Christliche Spiritualität in einer pluralistischen Gesellschaft

Konkurrenzsituation des Pluralismus

Doch nicht nur in ihren Außendimensionen, nicht nur durch ihren Kontakt mit allen Epochen und Kulturen der Menschheitsgeschichte, sondern auch von ihren Innendimensionen her wird unsere Gesellschaft zu einer kritischen Anfrage ans Christliche. Der Stellenwert, den das Christliche im Leben unserer Gesellschaft einnimmt, entspricht nicht mehr jenem, den es im Leben des Christen hat: Mitte, die alles auf sich konzentriert. Wir leben in einer pluralistischen Gesellschaft, und das heißt in einer Gesellschaft, die nicht mehr zuerst durch gemeinsame Überzeugungen und Werte zusammengehalten [89] wird. Ihre Klammer ist vielmehr das Funktionierenmüssen. Der Zusammenhang von Produktion und Konsum schafft eine Abhängigkeit aller von allen, er bestimmt das ganze Leben. Die Gesellschaft kann nur noch das tolerieren, was das Funktionieren nicht stört. Es gibt einen unausweichlichen Zwang zum Mitspielen. Wer sich ihm entzieht, kommt nicht nur für sich selbst zu kurz, er gefährdet das Ganze.

So aber wird die Konformität des Funktionierens zur geheimen Norm, beinahe zum geheimen „Grundwert“ der Gesellschaft. Wie man die Welt versteht, welchen Sinn man dem Funktionieren beimißt, wie man sein Mitspielen motiviert, diese Fragen rücken ins zweite Glied. Einerseits wächst so der Freiheitsraum für die eigene Weltdeutung, für die eigene Sinnantwort; andererseits finden Deutungen und Antworten, die übers bloße Funktionieren hinausweisen, zusehends weniger Verständnis. Die Unfreiheit von direkter Fremdbestimmung in Fragen der Überzeugung und des Glaubens nimmt ab – aber ebenso nimmt ab die Freiheit zur positiven Selbstbestimmung der eigenen Überzeugung, des eigenen Glaubens. Ein Nachfolgeruf gar, der das ganze Leben beansprucht, rückt in den schiefen Winkel zu der Achse, um die das Leben in dieser Gesellschaft schwingt.

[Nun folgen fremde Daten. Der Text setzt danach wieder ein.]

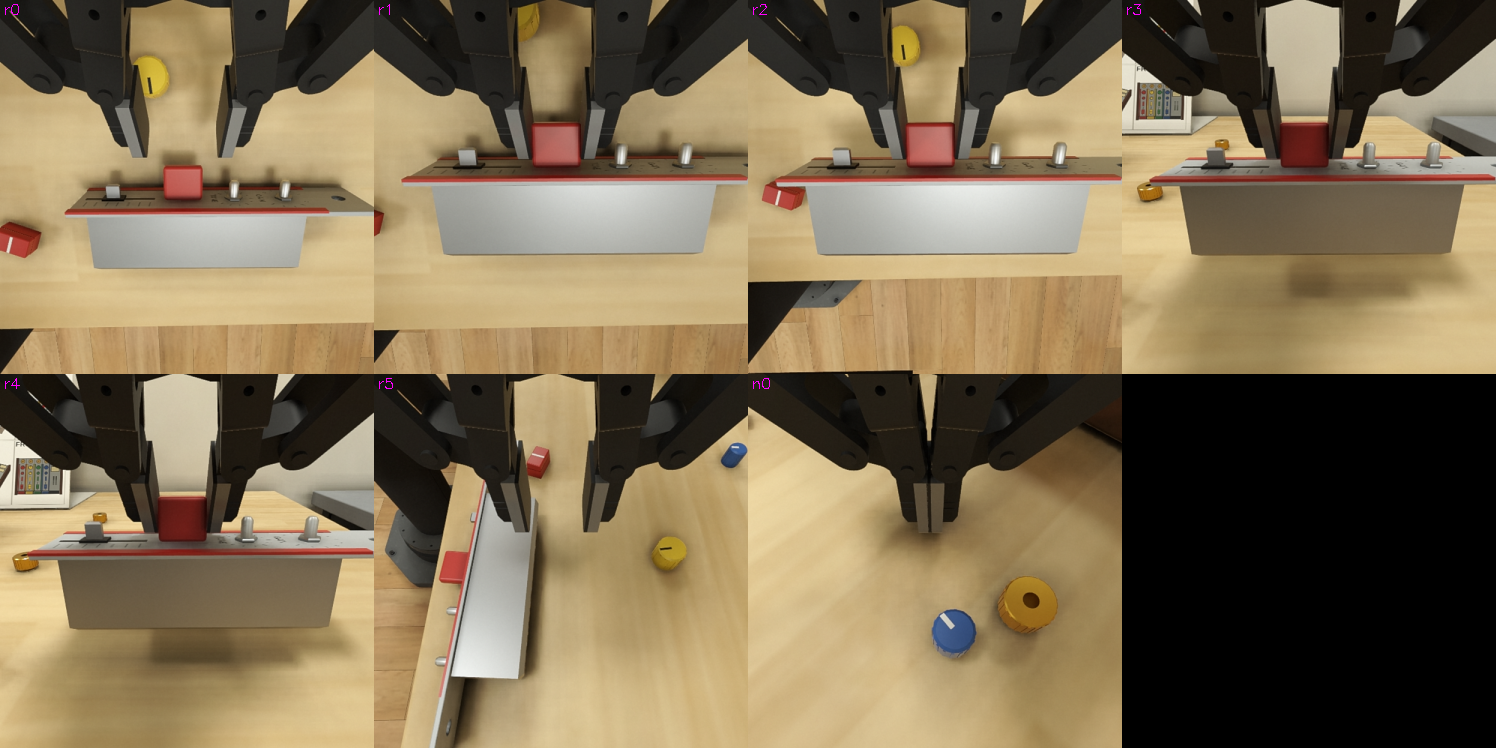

Eine Konsequenz daraus ist der Trend zur bloßen Teilidentifikation mit dem Christlichen. Was von seiner gesellschaftlichen Funktion her nicht mehr als Zusatzangebot sein darf, mit dem geht man wählerisch um und von dem nimmt man sich das heraus, was eben gefällt, was nützlich, was zumutbar ist. Nachfolge freilich läßt nur Totalidentifikation zu; diese aber gerät in einer pluralistischen Gesellschaft notwendig unter Ideologieverdacht.